Following up on his previous post, “Is Math a Gift From God?” — calculus students say, “No!” — Jason Rosenhouse has a new essay for your delectation, “Is God Like an Imaginary Number?” Again, the short answer is, “Nope.” The longer answer will take us into the history of mathematics, the role of mysticism in theology and the relationship between science and verbal description.

Rosenhouse sets himself the task of fisking an essay in the religious periodical *First Things,* by a “Junior Fellow” of that publication named Amanda Shaw. Shaw’s thesis is that the notion of God is akin to that of an imaginary number, and moreover that the same closed-minded orthodoxy which rejected the latter from mathematics for oh so many years is unjustly keeping the former out of science. I find this stance to be, in a word, ironical: if you’re looking for dogmatism and condemnations of the heterodox, your search will be much more rewarding if you look among the people who reject scientific discoveries because they are inconsistent with a Bronze Age folk tale than if you search through science itself!
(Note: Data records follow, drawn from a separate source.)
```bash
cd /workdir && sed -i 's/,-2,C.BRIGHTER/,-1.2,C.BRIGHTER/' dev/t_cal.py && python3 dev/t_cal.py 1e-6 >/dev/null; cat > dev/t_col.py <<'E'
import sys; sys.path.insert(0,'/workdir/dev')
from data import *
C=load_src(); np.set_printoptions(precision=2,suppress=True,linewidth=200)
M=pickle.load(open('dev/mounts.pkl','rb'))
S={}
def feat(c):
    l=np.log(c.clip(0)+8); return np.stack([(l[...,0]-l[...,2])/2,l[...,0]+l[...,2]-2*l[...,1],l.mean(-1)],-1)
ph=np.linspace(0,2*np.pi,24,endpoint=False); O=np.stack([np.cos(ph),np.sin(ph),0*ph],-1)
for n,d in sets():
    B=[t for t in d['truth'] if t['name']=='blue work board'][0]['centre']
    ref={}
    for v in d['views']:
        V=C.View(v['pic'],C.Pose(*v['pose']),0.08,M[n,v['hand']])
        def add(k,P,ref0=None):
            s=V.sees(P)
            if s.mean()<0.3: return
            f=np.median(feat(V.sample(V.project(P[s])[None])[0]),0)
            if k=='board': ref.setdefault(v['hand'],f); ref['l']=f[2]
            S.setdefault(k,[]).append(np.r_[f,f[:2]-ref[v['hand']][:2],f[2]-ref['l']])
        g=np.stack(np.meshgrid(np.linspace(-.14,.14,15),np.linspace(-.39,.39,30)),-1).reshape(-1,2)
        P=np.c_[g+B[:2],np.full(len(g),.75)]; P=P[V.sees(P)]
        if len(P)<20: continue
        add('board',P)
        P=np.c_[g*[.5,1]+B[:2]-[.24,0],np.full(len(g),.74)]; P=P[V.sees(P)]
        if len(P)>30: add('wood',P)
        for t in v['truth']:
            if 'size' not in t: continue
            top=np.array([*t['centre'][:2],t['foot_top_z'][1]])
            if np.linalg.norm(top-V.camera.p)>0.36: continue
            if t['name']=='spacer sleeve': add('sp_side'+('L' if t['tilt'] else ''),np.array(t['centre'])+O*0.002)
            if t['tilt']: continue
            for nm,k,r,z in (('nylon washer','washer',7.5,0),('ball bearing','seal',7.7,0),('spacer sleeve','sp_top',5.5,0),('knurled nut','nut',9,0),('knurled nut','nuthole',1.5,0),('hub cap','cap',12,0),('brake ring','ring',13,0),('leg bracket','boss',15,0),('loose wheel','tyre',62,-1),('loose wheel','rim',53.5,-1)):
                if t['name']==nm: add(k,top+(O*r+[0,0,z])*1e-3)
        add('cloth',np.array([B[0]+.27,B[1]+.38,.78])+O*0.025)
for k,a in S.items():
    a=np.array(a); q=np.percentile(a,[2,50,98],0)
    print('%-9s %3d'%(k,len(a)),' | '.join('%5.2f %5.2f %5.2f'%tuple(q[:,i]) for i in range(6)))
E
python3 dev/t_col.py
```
Still, it’s a fun chance to talk about history and mathematics.

**PART A: COMPLEX NUMBERS**

As I described earlier, “imaginary” and “complex” numbers arise naturally when you think about the ordinary, humdrum “real numbers” — you know, fractions, decimals and all those guys — as *lengths on a number line.* In this picture, adding two numbers corresponds to sticking line segments end-to-end, multiplication means *stretching* or *squishing* (in general, *scaling*) line segments, and negation means flipping a segment over to lie on the opposite side of zero. Complex numbers appear when you ask the question, “What operation, when performed twice in succession upon a line segment, is equivalent to a negation?” Answer: *rotating* by a quarter-turn!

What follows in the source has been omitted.